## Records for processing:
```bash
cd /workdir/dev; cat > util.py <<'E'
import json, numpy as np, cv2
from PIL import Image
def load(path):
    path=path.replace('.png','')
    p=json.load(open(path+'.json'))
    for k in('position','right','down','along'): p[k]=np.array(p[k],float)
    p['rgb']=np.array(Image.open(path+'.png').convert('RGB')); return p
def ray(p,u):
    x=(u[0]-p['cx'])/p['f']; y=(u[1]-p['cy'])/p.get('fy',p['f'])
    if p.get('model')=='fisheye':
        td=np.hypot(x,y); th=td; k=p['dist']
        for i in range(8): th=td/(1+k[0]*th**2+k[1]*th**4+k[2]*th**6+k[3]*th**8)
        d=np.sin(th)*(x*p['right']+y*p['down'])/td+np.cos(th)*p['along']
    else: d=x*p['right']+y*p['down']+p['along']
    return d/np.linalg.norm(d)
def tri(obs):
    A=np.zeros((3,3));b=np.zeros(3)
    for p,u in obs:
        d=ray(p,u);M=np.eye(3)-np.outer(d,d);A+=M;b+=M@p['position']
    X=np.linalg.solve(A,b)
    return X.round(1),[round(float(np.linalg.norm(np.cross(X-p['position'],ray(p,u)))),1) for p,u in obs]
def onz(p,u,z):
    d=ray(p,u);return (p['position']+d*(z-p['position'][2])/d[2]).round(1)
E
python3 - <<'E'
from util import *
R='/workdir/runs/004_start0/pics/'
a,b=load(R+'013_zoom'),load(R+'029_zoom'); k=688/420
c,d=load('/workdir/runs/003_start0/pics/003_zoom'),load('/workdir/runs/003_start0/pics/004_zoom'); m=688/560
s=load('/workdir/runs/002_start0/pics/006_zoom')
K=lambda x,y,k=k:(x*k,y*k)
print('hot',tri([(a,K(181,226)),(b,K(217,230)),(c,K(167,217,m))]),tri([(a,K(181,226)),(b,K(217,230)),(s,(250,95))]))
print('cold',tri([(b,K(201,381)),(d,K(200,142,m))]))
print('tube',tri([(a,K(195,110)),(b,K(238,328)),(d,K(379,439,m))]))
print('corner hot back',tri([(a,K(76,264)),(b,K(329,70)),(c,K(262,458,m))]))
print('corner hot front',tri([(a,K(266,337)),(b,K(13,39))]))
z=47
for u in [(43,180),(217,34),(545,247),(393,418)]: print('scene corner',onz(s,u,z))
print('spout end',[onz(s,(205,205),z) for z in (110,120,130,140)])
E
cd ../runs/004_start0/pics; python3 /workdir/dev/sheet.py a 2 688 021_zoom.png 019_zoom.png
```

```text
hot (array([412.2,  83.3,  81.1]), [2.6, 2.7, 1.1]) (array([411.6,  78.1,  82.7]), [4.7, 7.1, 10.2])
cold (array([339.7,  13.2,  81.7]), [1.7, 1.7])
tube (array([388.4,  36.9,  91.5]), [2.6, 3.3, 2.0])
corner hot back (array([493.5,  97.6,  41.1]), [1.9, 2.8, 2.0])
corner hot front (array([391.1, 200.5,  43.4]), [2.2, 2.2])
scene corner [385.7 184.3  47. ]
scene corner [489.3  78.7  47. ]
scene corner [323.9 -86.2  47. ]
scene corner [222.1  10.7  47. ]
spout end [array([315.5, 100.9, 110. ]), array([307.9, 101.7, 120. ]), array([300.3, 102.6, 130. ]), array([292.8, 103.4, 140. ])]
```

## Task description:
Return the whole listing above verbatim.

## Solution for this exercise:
```bash
cd /workdir/dev; cat > util.py <<'E'
import json, numpy as np, cv2
from PIL import Image
def load(path):
    path=path.replace('.png','')
    p=json.load(open(path+'.json'))
    for k in('position','right','down','along'): p[k]=np.array(p[k],float)
    p['rgb']=np.array(Image.open(path+'.png').convert('RGB')); return p
def ray(p,u):
    x=(u[0]-p['cx'])/p['f']; y=(u[1]-p['cy'])/p.get('fy',p['f'])
    if p.get('model')=='fisheye':
        td=np.hypot(x,y); th=td; k=p['dist']
        for i in range(8): th=td/(1+k[0]*th**2+k[1]*th**4+k[2]*th**6+k[3]*th**8)
        d=np.sin(th)*(x*p['right']+y*p['down'])/td+np.cos(th)*p['along']
    else: d=x*p['right']+y*p['down']+p['along']
    return d/np.linalg.norm(d)
def tri(obs):
    A=np.zeros((3,3));b=np.zeros(3)
    for p,u in obs:
        d=ray(p,u);M=np.eye(3)-np.outer(d,d);A+=M;b+=M@p['position']
    X=np.linalg.solve(A,b)
    return X.round(1),[round(float(np.linalg.norm(np.cross(X-p['position'],ray(p,u)))),1) for p,u in obs]
def onz(p,u,z):
    d=ray(p,u);return (p['position']+d*(z-p['position'][2])/d[2]).round(1)
E
python3 - <<'E'
from util import *
R='/workdir/runs/004_start0/pics/'
a,b=load(R+'013_zoom'),load(R+'029_zoom'); k=688/420
c,d=load('/workdir/runs/003_start0/pics/003_zoom'),load('/workdir/runs/003_start0/pics/004_zoom'); m=688/560
s=load('/workdir/runs/002_start0/pics/006_zoom')
K=lambda x,y,k=k:(x*k,y*k)
print('hot',tri([(a,K(181,226)),(b,K(217,230)),(c,K(167,217,m))]),tri([(a,K(181,226)),(b,K(217,230)),(s,(250,95))]))
print('cold',tri([(b,K(201,381)),(d,K(200,142,m))]))
print('tube',tri([(a,K(195,110)),(b,K(238,328)),(d,K(379,439,m))]))
print('corner hot back',tri([(a,K(76,264)),(b,K(329,70)),(c,K(262,458,m))]))
print('corner hot front',tri([(a,K(266,337)),(b,K(13,39))]))
z=47
for u in [(43,180),(217,34),(545,247),(393,418)]: print('scene corner',onz(s,u,z))
print('spout end',[onz(s,(205,205),z) for z in (110,120,130,140)])
E
cd ../runs/004_start0/pics; python3 /workdir/dev/sheet.py a 2 688 021_zoom.png 019_zoom.png
```

```text
hot (array([412.2,  83.3,  81.1]), [2.6, 2.7, 1.1]) (array([411.6,  78.1,  82.7]), [4.7, 7.1, 10.2])
cold (array([339.7,  13.2,  81.7]), [1.7, 1.7])
tube (array([388.4,  36.9,  91.5]), [2.6, 3.3, 2.0])
corner hot back (array([493.5,  97.6,  41.1]), [1.9, 2.8, 2.0])
corner hot front (array([391.1, 200.5,  43.4]), [2.2, 2.2])
scene corner [385.7 184.3  47. ]
scene corner [489.3  78.7  47. ]
scene corner [323.9 -86.2  47. ]
scene corner [222.1  10.7  47. ]
spout end [array([315.5, 100.9, 110. ]), array([307.9, 101.7, 120. ]), array([300.3, 102.6, 130. ]), array([292.8, 103.4, 140. ])]
```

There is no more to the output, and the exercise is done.